L’huile d’olive symbolise la bénédiction et l’abondance. La terre d’Israël est une terre “d’olives à huile et de miel de dattes” (Dévarim 8, 8), où l’oléiculture constitue une base essentielle de l’alimentation, de l’économie et du service d’Hachem dans le Temple. Les oliviers sont particulièrement nombreux en Galilée, en Judée et en Samarie, souvent en terrasses sur les collines, et bénéficient d’un climat méditerranéen idéal. Parfois consommées telles quelles, les olives sont surtout pressées pour produire une huile utilisée pour la cuisson, l’assaisonnement, l’éclairage domestique et le soin du corps.

Une terre imbibée d’huile

Des pressoirs en pierre, souvent taillés dans le roc, témoignent d’une véritable industrie de l’huile, parfois organisée en villages spécialisés aux époques des royaumes d’Israël et de Juda.

À ‘Hanouka, il est encore plus intéressant de se rappeler que le miracle de la fiole d’huile dura 8 jours, pour permettre de voyager de Jérusalem à Téko’a, dans le territoire de la tribu d'Acher, et d’en rapporter de l’huile d’olive pure. Si vous rapprochez la bénédiction d’Acher, qui est “Chéména La’hmo”, “dont le pain et le territoire seront gorgés d’huile”, vous ne serez peut-être pas surpris de retrouver le mot “huit”, Chmoné, dans le mot Chéména. Mais si l’on remarque aussi que la valeur numérique de Acher, 501, équivaut exactement aux mots de diffusion du miracle : “Pirsoum Haness” (386 + 115), c’est déjà plus éclairant. Si je rajoute que la définition de la publication du miracle est de la tombée de la nuit jusqu’aux derniers passants “Min Hachouk”, expression dont la valeur numérique exacte (90 + 411) équivaut exactement aux 501 de Acher, cela devient réellement éblouissant…
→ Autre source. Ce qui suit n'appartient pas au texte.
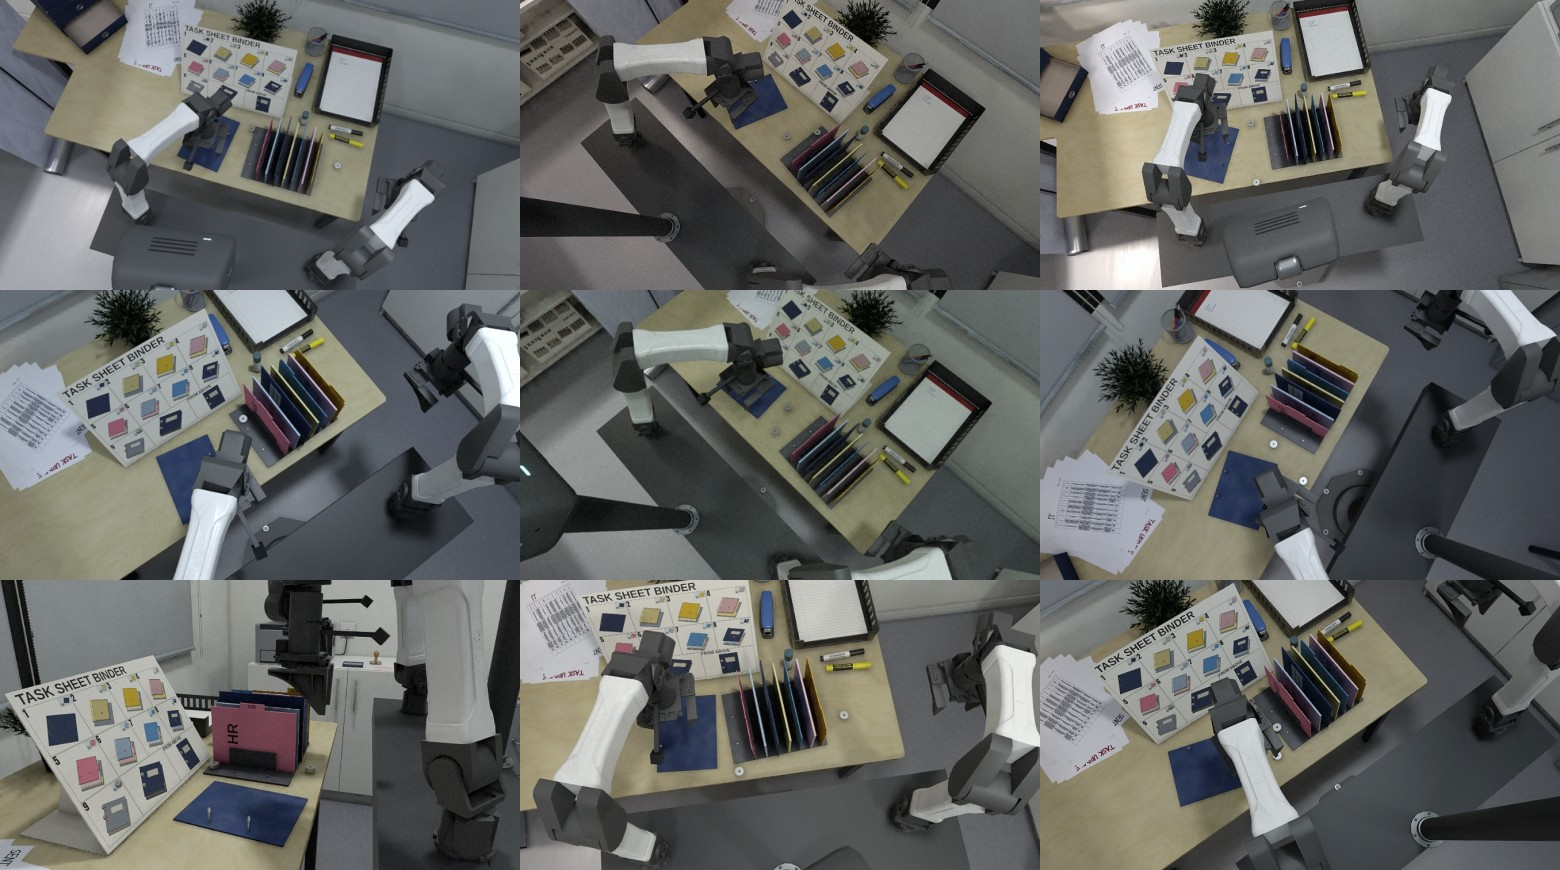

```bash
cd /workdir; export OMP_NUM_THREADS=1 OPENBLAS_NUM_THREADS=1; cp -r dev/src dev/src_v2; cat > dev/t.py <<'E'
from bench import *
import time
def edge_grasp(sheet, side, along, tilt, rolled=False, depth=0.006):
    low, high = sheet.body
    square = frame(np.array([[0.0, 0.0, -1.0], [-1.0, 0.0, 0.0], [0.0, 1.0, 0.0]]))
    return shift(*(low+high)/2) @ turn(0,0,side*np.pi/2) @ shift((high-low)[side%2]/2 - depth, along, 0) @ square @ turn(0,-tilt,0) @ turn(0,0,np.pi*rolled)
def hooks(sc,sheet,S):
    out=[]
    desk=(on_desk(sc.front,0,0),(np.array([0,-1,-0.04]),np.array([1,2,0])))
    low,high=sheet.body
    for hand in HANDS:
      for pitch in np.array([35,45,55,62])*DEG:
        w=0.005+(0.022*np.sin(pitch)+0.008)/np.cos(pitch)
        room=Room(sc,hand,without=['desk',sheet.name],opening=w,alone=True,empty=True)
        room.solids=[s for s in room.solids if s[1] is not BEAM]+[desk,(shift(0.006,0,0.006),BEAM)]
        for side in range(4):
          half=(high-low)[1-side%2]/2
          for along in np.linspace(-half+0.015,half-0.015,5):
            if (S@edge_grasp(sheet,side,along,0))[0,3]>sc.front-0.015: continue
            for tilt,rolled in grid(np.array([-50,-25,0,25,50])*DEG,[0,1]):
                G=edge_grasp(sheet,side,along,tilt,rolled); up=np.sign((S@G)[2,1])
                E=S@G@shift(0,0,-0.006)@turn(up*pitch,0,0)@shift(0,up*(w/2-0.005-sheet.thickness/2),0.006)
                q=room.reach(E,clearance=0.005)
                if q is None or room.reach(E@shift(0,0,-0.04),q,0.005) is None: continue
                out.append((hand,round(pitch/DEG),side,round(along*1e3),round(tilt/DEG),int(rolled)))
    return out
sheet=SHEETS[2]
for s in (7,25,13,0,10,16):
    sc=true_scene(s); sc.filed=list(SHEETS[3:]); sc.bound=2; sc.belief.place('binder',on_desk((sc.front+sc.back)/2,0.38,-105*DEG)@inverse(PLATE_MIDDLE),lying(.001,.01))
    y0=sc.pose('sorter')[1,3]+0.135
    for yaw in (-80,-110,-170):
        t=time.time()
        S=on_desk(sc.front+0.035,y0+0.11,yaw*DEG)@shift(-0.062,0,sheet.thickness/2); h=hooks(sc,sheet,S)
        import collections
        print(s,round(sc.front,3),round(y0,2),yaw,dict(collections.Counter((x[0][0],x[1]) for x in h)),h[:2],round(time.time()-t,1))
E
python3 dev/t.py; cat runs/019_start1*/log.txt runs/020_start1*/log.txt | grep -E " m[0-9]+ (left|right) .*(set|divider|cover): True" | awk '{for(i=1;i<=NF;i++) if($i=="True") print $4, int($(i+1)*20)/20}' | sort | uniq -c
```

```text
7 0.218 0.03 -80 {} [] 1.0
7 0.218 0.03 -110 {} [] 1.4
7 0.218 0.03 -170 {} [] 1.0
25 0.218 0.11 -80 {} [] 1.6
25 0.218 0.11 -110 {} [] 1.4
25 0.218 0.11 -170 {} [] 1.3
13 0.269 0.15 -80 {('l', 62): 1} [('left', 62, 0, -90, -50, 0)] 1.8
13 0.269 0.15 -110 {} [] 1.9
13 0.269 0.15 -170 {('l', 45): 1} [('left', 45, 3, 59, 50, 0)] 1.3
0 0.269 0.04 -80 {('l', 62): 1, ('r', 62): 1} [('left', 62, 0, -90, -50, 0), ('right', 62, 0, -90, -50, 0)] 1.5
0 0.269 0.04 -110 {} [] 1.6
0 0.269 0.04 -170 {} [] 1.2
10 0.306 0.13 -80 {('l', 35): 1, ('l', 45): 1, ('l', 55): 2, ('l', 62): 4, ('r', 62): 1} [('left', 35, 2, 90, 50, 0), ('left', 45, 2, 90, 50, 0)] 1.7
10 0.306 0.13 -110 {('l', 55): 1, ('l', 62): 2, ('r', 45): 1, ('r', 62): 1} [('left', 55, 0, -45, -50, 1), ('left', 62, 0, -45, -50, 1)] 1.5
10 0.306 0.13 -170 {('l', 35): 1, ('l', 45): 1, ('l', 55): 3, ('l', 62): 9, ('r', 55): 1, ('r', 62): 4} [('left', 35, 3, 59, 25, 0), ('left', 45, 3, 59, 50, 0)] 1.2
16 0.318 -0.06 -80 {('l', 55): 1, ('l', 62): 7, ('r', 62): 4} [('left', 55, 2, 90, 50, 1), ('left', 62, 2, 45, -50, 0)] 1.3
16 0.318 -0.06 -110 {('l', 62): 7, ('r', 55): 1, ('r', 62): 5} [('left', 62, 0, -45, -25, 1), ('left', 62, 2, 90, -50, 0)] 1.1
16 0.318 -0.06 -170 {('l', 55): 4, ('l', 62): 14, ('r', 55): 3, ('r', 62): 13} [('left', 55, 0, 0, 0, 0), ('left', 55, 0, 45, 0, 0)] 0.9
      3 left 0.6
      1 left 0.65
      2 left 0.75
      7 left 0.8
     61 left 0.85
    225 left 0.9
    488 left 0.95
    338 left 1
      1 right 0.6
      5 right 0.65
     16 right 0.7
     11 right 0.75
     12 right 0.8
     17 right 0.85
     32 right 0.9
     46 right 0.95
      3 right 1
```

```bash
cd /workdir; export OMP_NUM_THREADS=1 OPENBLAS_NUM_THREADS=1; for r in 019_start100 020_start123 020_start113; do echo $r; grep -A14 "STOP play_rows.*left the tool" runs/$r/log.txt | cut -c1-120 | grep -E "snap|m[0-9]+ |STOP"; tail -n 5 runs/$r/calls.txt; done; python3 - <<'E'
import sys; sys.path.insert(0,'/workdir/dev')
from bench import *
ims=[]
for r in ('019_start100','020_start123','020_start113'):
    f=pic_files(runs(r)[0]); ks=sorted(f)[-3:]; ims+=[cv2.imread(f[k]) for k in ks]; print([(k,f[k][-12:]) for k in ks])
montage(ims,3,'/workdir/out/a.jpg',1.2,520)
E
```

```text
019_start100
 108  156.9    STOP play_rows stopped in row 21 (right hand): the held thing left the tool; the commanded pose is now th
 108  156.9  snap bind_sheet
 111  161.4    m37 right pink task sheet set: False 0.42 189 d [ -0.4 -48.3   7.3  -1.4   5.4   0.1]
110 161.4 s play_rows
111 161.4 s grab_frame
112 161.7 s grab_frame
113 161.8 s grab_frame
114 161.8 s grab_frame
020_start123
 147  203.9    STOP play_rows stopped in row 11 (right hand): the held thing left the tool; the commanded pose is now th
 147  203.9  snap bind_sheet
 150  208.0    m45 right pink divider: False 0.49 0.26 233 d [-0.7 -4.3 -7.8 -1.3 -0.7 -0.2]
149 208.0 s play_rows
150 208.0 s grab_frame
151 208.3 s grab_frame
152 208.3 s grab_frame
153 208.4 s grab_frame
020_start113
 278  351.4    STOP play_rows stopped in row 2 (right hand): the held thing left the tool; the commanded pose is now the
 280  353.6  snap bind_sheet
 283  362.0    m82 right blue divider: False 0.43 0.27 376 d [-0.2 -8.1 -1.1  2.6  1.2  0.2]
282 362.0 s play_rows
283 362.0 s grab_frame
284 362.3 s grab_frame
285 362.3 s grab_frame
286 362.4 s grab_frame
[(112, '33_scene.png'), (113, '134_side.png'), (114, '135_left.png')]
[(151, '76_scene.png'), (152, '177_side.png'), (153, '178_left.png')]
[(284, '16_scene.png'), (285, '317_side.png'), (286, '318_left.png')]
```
Mais c’est au Temple de Jérusalem que l’huile joue un rôle central : la Ménora est allumée chaque soir jusqu’à l’aube, avec de l’"huile d’olive pure, concassée", le premier jus précieux qui s’écoule de l’olive. Après la cueillette, on broyait les fruits et on les disposait en paniers au pressoir : l’huile qui suintait spontanément était dite "pure". Celle qui coulait ensuite, sous la pression de la poutre, ou après un second broyage et une nouvelle compression, était jugée impure pour l’allumage de la Ménora.

Cette huile était néanmoins valable pour les Ména’hot, ou oblations, dont la farine était pétrie à l’huile. Il était même possible d’offrir au Temple une offrande d’huile uniquement, dont une partie serait brûlée sur l’Autel.

L’huile sert aussi pour l’onction des rois et des prêtres, voire même des ustensiles du Temple.

Pourquoi l’huile devait passer par Moché (et non par Aharon)

Mais attardons-nous ensemble sur un petit détail qui aurait pu paraître secondaire : dans la Paracha de Tetsavé, on nous rapporte que l’huile de la Ménora du Sanctuaire devait être apportée spécialement à Moché Rabbénou, alors que c'était Aharon, le Cohen Gadol, qui procédait à l’allumage. Pourquoi ?

Car Moché est celui qui a transmis au peuple d'Israël le secret de l’huile. L’huile, en acceptant sa combustion, accède à une réalité plus élevée et plus raffinée, celle de la lumière. Ceci est la grande leçon de la vie du plus grand berger d'Israël. Moché nous a appris, bien sûr, à sublimer notre réalité pour transformer une vie matérielle en une éternité spirituelle. Mais il est allé beaucoup plus loin.

Après la faute du Veau d’or, alors que le courroux divin allait s’abattre sur le peuple juif, Moché eut cette parole sublime : “pardonne-leur, sinon efface-moi de Ton livre” et par là, il obtient le pardon divin. Le Guide d'Israël demande à s'effacer pour laisser exister son peuple. À cet instant, l’effacement de Moché le catapulte à un niveau équivalent à celui du peuple d'Israël tout entier. L’effacement a généré une réalité supérieure.

C’est pourquoi l’huile de la Ménora est confiée à Moché, maître de l’huile, et à personne d’autre.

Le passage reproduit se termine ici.